I worked with Vanguard’s personal advisory service until recently. I wrote about why in this post five years ago.
The good news is that the research and the thesis/reasoning behind going with Vanguard panned out as well as I’d have hoped. However, a few years in, I found myself wanting a bit more flexibility in approach. But Vanguard’s scale made that hard.
And, just when I was beginning to wonder if it was time to try something different, my long-time advisor decided to leave and join a smaller firm for the same reasons. The decision was easy.

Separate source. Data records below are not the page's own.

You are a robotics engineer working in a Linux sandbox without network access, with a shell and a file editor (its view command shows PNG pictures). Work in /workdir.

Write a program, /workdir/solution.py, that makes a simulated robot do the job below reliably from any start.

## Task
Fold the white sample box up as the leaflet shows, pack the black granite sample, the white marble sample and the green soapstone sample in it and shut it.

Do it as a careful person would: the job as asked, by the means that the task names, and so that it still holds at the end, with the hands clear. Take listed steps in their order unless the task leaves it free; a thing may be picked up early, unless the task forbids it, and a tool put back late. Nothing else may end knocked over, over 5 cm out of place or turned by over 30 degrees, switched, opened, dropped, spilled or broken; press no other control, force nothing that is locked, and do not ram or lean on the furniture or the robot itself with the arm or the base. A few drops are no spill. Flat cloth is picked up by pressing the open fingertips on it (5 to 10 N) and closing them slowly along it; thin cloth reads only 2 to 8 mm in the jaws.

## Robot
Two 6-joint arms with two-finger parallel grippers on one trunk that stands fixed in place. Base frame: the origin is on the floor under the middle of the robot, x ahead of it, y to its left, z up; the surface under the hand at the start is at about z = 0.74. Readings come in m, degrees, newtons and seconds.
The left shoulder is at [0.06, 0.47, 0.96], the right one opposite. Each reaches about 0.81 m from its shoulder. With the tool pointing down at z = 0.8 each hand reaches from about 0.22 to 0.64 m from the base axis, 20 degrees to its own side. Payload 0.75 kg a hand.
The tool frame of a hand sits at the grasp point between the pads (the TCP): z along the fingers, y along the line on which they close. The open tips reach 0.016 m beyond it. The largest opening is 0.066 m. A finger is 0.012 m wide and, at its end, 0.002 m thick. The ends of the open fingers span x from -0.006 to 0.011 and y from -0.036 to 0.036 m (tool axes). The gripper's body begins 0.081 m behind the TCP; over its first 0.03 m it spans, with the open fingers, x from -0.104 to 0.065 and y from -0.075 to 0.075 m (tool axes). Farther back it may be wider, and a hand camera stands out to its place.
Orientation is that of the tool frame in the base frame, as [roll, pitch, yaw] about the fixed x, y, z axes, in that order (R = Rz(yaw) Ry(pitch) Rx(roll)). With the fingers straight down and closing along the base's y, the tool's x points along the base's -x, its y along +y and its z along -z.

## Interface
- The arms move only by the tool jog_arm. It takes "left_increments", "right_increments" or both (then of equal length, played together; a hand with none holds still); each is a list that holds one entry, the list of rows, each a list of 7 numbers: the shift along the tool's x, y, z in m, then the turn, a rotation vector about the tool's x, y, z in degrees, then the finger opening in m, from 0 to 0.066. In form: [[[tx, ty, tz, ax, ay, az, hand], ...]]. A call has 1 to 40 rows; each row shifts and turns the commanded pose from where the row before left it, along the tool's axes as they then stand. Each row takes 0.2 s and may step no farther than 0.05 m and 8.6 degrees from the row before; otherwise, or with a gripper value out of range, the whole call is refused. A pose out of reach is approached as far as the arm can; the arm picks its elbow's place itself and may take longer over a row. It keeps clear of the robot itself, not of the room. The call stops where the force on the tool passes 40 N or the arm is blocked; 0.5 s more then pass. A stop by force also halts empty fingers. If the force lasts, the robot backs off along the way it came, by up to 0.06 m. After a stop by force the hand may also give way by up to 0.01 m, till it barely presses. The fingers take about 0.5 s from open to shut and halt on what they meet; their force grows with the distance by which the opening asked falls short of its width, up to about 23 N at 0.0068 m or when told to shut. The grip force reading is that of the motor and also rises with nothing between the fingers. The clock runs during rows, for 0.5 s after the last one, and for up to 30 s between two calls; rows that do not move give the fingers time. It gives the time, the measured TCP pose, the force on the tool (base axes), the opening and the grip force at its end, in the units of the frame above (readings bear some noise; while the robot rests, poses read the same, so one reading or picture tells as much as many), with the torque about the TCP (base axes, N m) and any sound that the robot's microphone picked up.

But, even as the move played out, I appreciated how thorough Vanguard were in the exit process. They followed up a few times just to make sure they could do a quick exit interview and get feedback.
Three reflections:
(1) Companies celebrate scaling – it is capitalism at its finest. But as a company scales its operations, it inevitably loses its personal touch. I love that Vanguard has thoughtful systems like exit interviews for customers. But it is always a great reminder of the fact that – especially as a customer – scale isn’t always what it is cracked up to be.
(2) There was a nice moment in the exit interview when I shared that I was following my current advisor. The gentleman said “Makes sense. We’re in a relationships business after all.” It made me reflect on the idea that so many businesses are relationship businesses at the end of the day. Again, with scale, that’s easy to forget.
(3) I’ve spoken to many folks over the years about the approach they take to their finances. Every time I’ve done so, I’ve realized that deciding how to manage our finances is a very personal decision as it is driven primarily by our level of interest in the topic. People who are passionate about it do a great job. Others, like me, prefer working with a human we trust. As is the case with so many important questions, there’s no right answer.
Just what’s right for us given our preferences and constraints at this point of time.